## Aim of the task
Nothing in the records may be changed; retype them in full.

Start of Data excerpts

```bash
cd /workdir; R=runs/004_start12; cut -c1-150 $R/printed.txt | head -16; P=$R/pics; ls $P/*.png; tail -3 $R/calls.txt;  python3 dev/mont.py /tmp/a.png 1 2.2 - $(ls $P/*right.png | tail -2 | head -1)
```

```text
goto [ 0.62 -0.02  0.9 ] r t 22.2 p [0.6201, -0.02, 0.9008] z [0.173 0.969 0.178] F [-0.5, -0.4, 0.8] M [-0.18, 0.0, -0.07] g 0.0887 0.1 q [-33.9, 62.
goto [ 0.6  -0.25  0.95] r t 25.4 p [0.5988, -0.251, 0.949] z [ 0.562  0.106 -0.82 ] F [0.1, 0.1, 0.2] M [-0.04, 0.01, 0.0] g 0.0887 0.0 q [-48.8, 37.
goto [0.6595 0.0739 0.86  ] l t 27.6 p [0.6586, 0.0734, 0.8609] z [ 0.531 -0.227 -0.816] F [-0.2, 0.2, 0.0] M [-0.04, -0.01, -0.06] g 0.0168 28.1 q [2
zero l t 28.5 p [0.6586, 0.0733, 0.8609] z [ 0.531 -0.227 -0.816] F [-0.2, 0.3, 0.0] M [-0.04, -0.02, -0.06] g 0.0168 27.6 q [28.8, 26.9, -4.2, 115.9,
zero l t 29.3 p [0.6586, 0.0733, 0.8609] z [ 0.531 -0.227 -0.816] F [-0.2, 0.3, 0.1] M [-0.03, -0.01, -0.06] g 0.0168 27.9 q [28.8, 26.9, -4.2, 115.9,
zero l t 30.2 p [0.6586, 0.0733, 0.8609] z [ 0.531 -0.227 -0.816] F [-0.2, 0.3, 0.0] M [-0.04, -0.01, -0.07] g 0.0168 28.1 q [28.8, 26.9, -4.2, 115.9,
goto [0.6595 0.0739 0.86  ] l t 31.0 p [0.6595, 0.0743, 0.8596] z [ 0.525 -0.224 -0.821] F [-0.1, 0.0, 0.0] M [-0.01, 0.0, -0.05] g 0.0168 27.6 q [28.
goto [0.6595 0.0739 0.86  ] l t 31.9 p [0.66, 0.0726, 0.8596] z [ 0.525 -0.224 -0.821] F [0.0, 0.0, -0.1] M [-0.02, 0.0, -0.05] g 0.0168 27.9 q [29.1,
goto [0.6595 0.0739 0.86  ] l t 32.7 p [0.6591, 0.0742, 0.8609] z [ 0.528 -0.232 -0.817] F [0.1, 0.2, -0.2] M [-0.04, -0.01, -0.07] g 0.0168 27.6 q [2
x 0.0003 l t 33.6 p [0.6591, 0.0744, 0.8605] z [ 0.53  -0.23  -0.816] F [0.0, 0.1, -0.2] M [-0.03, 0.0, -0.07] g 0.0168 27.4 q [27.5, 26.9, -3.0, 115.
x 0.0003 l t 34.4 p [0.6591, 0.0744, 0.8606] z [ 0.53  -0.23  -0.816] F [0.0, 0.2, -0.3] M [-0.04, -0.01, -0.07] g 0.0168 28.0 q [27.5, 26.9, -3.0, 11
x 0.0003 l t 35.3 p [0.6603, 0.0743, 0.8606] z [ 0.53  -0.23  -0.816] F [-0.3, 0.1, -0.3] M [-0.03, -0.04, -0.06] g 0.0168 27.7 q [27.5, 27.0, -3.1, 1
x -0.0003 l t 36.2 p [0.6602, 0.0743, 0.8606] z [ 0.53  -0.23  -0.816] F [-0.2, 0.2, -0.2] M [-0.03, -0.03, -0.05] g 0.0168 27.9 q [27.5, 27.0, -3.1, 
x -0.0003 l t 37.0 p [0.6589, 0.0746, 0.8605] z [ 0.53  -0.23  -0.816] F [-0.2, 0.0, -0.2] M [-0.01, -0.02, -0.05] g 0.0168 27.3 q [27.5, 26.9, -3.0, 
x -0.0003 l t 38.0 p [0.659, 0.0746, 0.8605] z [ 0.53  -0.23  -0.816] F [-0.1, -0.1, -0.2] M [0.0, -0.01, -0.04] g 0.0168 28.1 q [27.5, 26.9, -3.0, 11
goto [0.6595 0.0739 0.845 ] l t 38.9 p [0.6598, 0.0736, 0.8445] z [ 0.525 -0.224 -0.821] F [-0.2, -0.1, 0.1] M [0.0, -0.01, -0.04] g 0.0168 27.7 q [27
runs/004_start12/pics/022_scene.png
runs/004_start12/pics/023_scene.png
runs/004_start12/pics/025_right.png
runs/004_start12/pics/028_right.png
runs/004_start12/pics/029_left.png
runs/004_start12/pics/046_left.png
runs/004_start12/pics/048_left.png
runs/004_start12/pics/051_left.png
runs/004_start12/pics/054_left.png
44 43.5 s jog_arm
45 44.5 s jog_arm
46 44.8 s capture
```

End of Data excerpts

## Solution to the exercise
```bash
cd /workdir; R=runs/004_start12; cut -c1-150 $R/printed.txt | head -16; P=$R/pics; ls $P/*.png; tail -3 $R/calls.txt;  python3 dev/mont.py /tmp/a.png 1 2.2 - $(ls $P/*right.png | tail -2 | head -1)
```

```text
goto [ 0.62 -0.02  0.9 ] r t 22.2 p [0.6201, -0.02, 0.9008] z [0.173 0.969 0.178] F [-0.5, -0.4, 0.8] M [-0.18, 0.0, -0.07] g 0.0887 0.1 q [-33.9, 62.
goto [ 0.6  -0.25  0.95] r t 25.4 p [0.5988, -0.251, 0.949] z [ 0.562  0.106 -0.82 ] F [0.1, 0.1, 0.2] M [-0.04, 0.01, 0.0] g 0.0887 0.0 q [-48.8, 37.
goto [0.6595 0.0739 0.86  ] l t 27.6 p [0.6586, 0.0734, 0.8609] z [ 0.531 -0.227 -0.816] F [-0.2, 0.2, 0.0] M [-0.04, -0.01, -0.06] g 0.0168 28.1 q [2
zero l t 28.5 p [0.6586, 0.0733, 0.8609] z [ 0.531 -0.227 -0.816] F [-0.2, 0.3, 0.0] M [-0.04, -0.02, -0.06] g 0.0168 27.6 q [28.8, 26.9, -4.2, 115.9,
zero l t 29.3 p [0.6586, 0.0733, 0.8609] z [ 0.531 -0.227 -0.816] F [-0.2, 0.3, 0.1] M [-0.03, -0.01, -0.06] g 0.0168 27.9 q [28.8, 26.9, -4.2, 115.9,
zero l t 30.2 p [0.6586, 0.0733, 0.8609] z [ 0.531 -0.227 -0.816] F [-0.2, 0.3, 0.0] M [-0.04, -0.01, -0.07] g 0.0168 28.1 q [28.8, 26.9, -4.2, 115.9,
goto [0.6595 0.0739 0.86  ] l t 31.0 p [0.6595, 0.0743, 0.8596] z [ 0.525 -0.224 -0.821] F [-0.1, 0.0, 0.0] M [-0.01, 0.0, -0.05] g 0.0168 27.6 q [28.
goto [0.6595 0.0739 0.86  ] l t 31.9 p [0.66, 0.0726, 0.8596] z [ 0.525 -0.224 -0.821] F [0.0, 0.0, -0.1] M [-0.02, 0.0, -0.05] g 0.0168 27.9 q [29.1,
goto [0.6595 0.0739 0.86  ] l t 32.7 p [0.6591, 0.0742, 0.8609] z [ 0.528 -0.232 -0.817] F [0.1, 0.2, -0.2] M [-0.04, -0.01, -0.07] g 0.0168 27.6 q [2
x 0.0003 l t 33.6 p [0.6591, 0.0744, 0.8605] z [ 0.53  -0.23  -0.816] F [0.0, 0.1, -0.2] M [-0.03, 0.0, -0.07] g 0.0168 27.4 q [27.5, 26.9, -3.0, 115.
x 0.0003 l t 34.4 p [0.6591, 0.0744, 0.8606] z [ 0.53  -0.23  -0.816] F [0.0, 0.2, -0.3] M [-0.04, -0.01, -0.07] g 0.0168 28.0 q [27.5, 26.9, -3.0, 11
x 0.0003 l t 35.3 p [0.6603, 0.0743, 0.8606] z [ 0.53  -0.23  -0.816] F [-0.3, 0.1, -0.3] M [-0.03, -0.04, -0.06] g 0.0168 27.7 q [27.5, 27.0, -3.1, 1
x -0.0003 l t 36.2 p [0.6602, 0.0743, 0.8606] z [ 0.53  -0.23  -0.816] F [-0.2, 0.2, -0.2] M [-0.03, -0.03, -0.05] g 0.0168 27.9 q [27.5, 27.0, -3.1, 
x -0.0003 l t 37.0 p [0.6589, 0.0746, 0.8605] z [ 0.53  -0.23  -0.816] F [-0.2, 0.0, -0.2] M [-0.01, -0.02, -0.05] g 0.0168 27.3 q [27.5, 26.9, -3.0, 
x -0.0003 l t 38.0 p [0.659, 0.0746, 0.8605] z [ 0.53  -0.23  -0.816] F [-0.1, -0.1, -0.2] M [0.0, -0.01, -0.04] g 0.0168 28.1 q [27.5, 26.9, -3.0, 11
goto [0.6595 0.0739 0.845 ] l t 38.9 p [0.6598, 0.0736, 0.8445] z [ 0.525 -0.224 -0.821] F [-0.2, -0.1, 0.1] M [0.0, -0.01, -0.04] g 0.0168 27.7 q [27
runs/004_start12/pics/022_scene.png
runs/004_start12/pics/023_scene.png
runs/004_start12/pics/025_right.png
runs/004_start12/pics/028_right.png
runs/004_start12/pics/029_left.png
runs/004_start12/pics/046_left.png
runs/004_start12/pics/048_left.png
runs/004_start12/pics/051_left.png
runs/004_start12/pics/054_left.png
44 43.5 s jog_arm
45 44.5 s jog_arm
46 44.8 s capture
```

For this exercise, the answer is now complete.